While specialty chiropractic practices such as sports medicine might require more routine use of plain-film radiography, we can find no compelling reasons at present for the routine use of radiography in all or most of the patients who present to a chiropractic general practice. Some chiropractic regulatory agencies such as the General Chiropractic Council (the regulatory board for chiropractic in the U.K.) have suspended the licenses of chiropractors who have taken radiographs for inappropriate reasons. Dare we suggest this is a less appropriate road to take than to follow already-established guidelines? Thus, it appears when one does not follow already-established guidelines, the harm, a violation of our duty of nonmaleficence, exceeds the benefits.

References

  1. Bandiera G, Stiell IG, Wells GA, et al. The Canadian c-spine rule performs better than unstructured physician judgment. Ann Emerg Med, 2003;42:395-402.

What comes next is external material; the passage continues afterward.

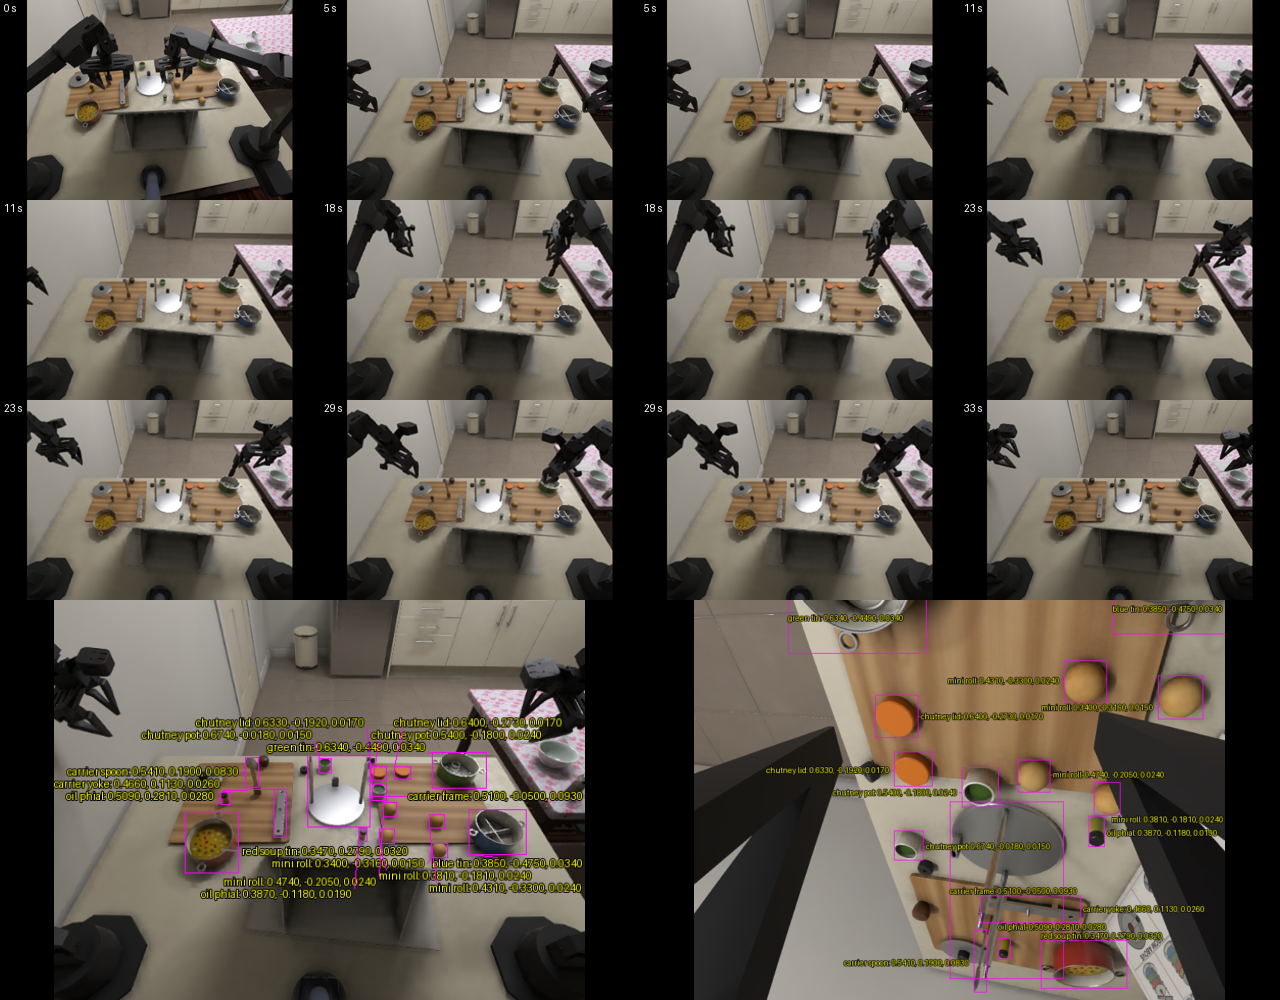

  2. Hoffman JR, Mower WR, Wolfson AB, et al. Validity of a set of clinical criteria to rule out injury to the cervical spine in patients with blunt trauma. National Emergency X-Radiography Utilization Study Group. N Engl J Med, 2000;343(2):94-9.
  3. Jarvik JG, Deyo RA. Diagnostic evaluation of low back pain with emphasis on imaging. Ann Intern Med, Oct. 1, 2002;137(7):586-97.
  4. Frymoyer JW, Newberg A, Pope MH, et al. Spine radiographs in patients with low-back pain. An epidemiological study in men. J Bone Joint Surg Am, Sep 1984;66(7):1048-55.
  5. Kendrick D, Fielding K, Bentley E, et al. Radiography of the lumbar spine in primary care patients with low back pain: randomized controlled trial. BMJ, Feb. 17, 2001;322(7283):400-5.
  6. Wyatt L, Schultz G. The Diagnostic Efficacy of Lumbar Spine Radiography: A Review of the Literature. In: Current Topics in Chiropractic, Hodgsen M, Ed. Sunnyvale, Calif: Palmer College of Chiropractic West, 1987.
  7. Bussieres AE, Taylor JA, Peterson C. Diagnostic imaging practice guidelines for musculoskeletal complaints in adults - an evidence-based approach. Part 1. Lower extremity disorders. J Manipulative Physiol Ther, Nov-Dec 2007;30(9):684-717.
  8. Bussieres AE, Peterson C, Taylor JA. Diagnostic imaging practice guidelines for musculoskeletal complaints in adults: an evidence-based approach: introduction. J Manipulative Physiol Ther, Nov-Dec 2007;30(9):617-83.